La política se ha convertido cada vez más en una cuestión de guiones que enfatizan un relato de esperanza o de temor, de resentimiento o de solidaridad. Con el mapa ideológico español dividido en dos grandes bloques -o en tres, si incluimos a los nacionalismos-, la derecha optó por subrayar el relato de la cuestión nacional hasta el punto de pretender así arrinconar en el ring al PSOE.

Los estrategas de Pedro Sánchez aprovecharon hábilmente esta coyuntura -y la comprometedora foto de Colón- para alentar el miedo a un hipotético gobierno de Populares y Ciudadanos con la extrema derecha. En este marco narrativo, Podemos quedaba aislado respecto al relato central del bloque izquierdista y ofrecía muestras de debilidad: de la suma de errores que ha cometido durante la legislatura a sus fracturas internas, de su caída en Cataluña -una de sus plazas fuertes- a la imagen de la vida burguesa de Pablo Iglesias e Irene Montero en Galapagar.

El objetivo del PSOE pasaba por recuperar buena parte de ese voto podemita que, durante unos años, llegó a soñar con el sorpasso. Casi lo consiguieron, pero el resultado de anoche -sin suponer un fracaso estrepitoso para Pablo Iglesias- redimensiona el músculo electoral de Podemos, convertido ahora en algo parecido a una Izquierda Unida con esteroides.

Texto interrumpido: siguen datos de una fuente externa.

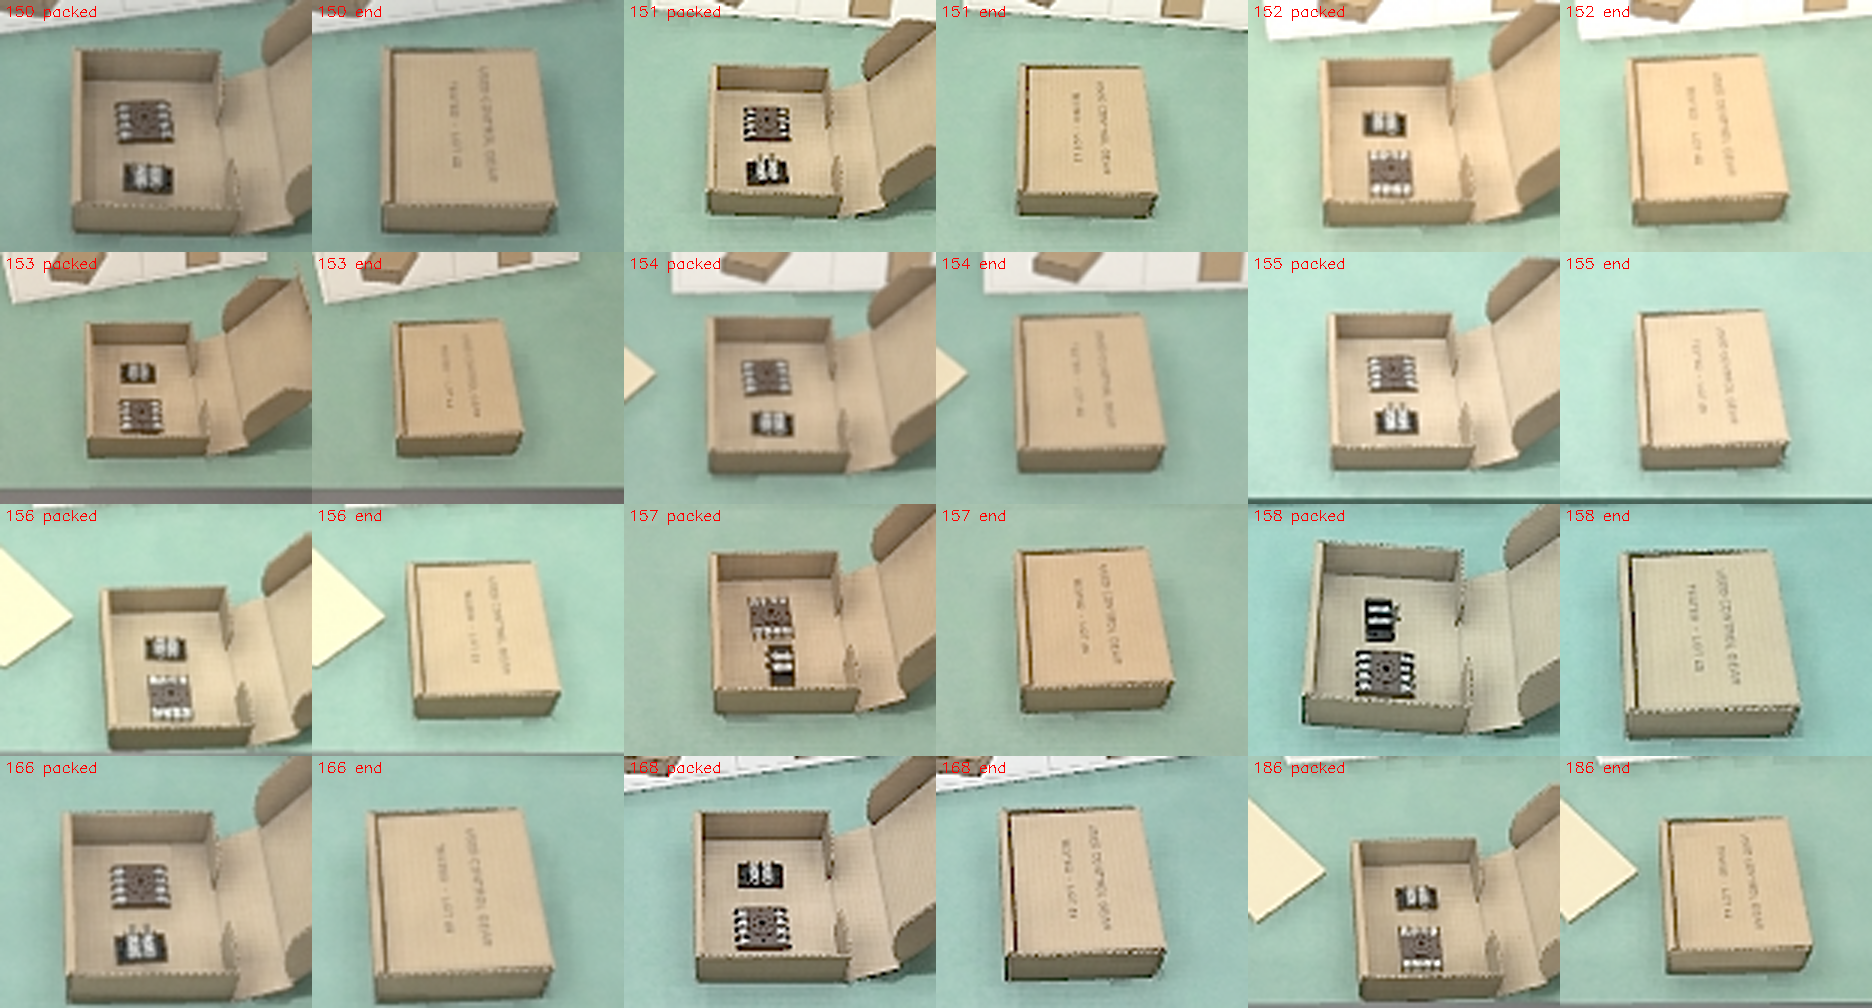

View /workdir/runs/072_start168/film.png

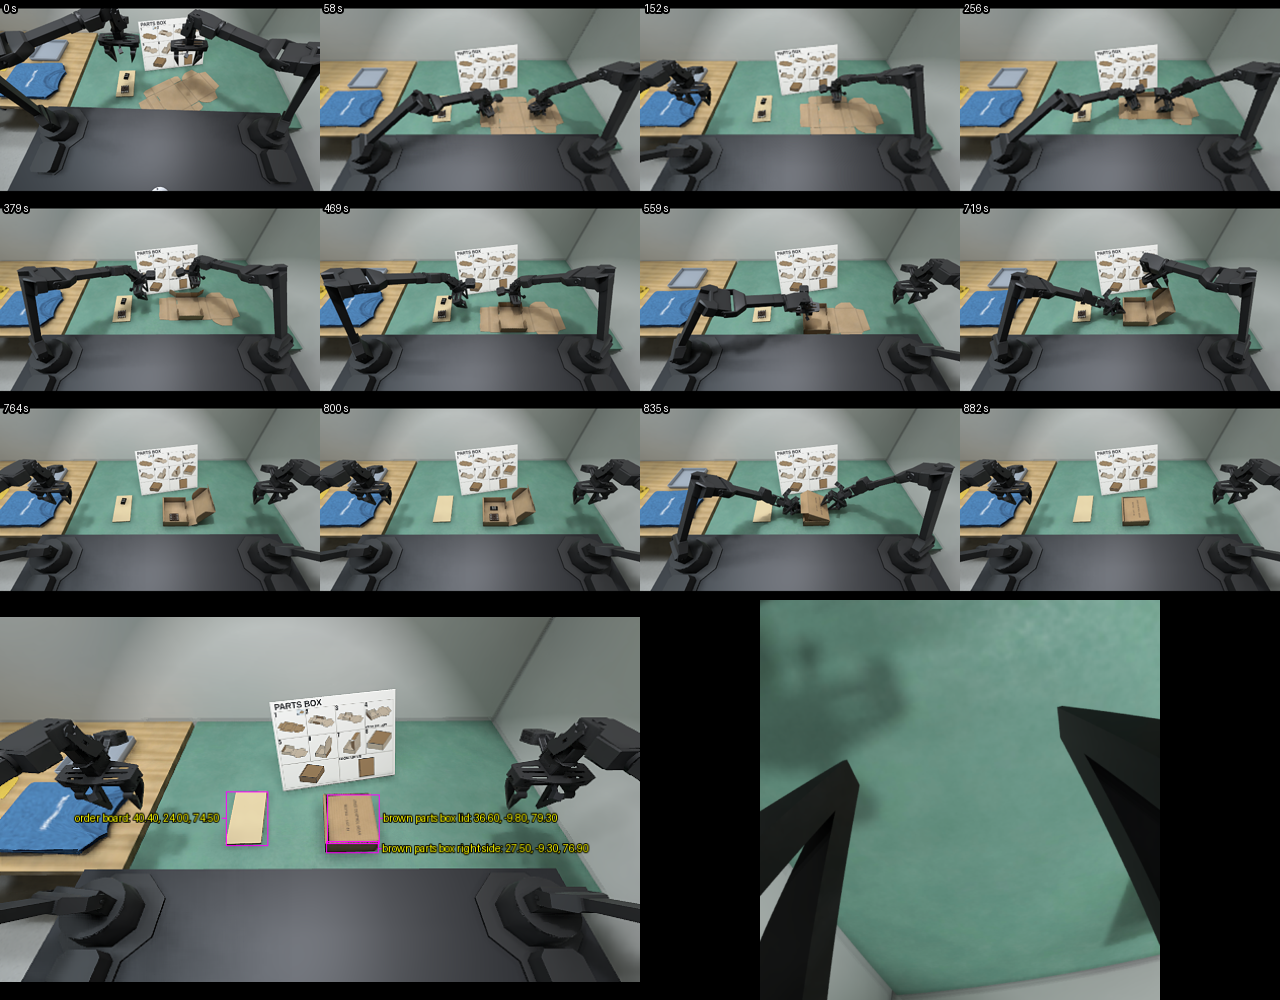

Pablo Iglesias podrá, eso sí, vender dos éxitos: el primero que, gracias a una buena semana final, ha conseguido salvar los muebles de un partido que vivía, desde hace unos meses, sumido en una profunda crisis; el segundo, que este resultado le permite taponar el boquete de votos que suponía el cisma planteado por Errejón en Madrid. Con la fuerza de sus diputados, Iglesias aspirará a entrar en el gobierno y anclar las políticas del PSOE en el populismo de izquierdas. Quizás lo consiga. Quizás no.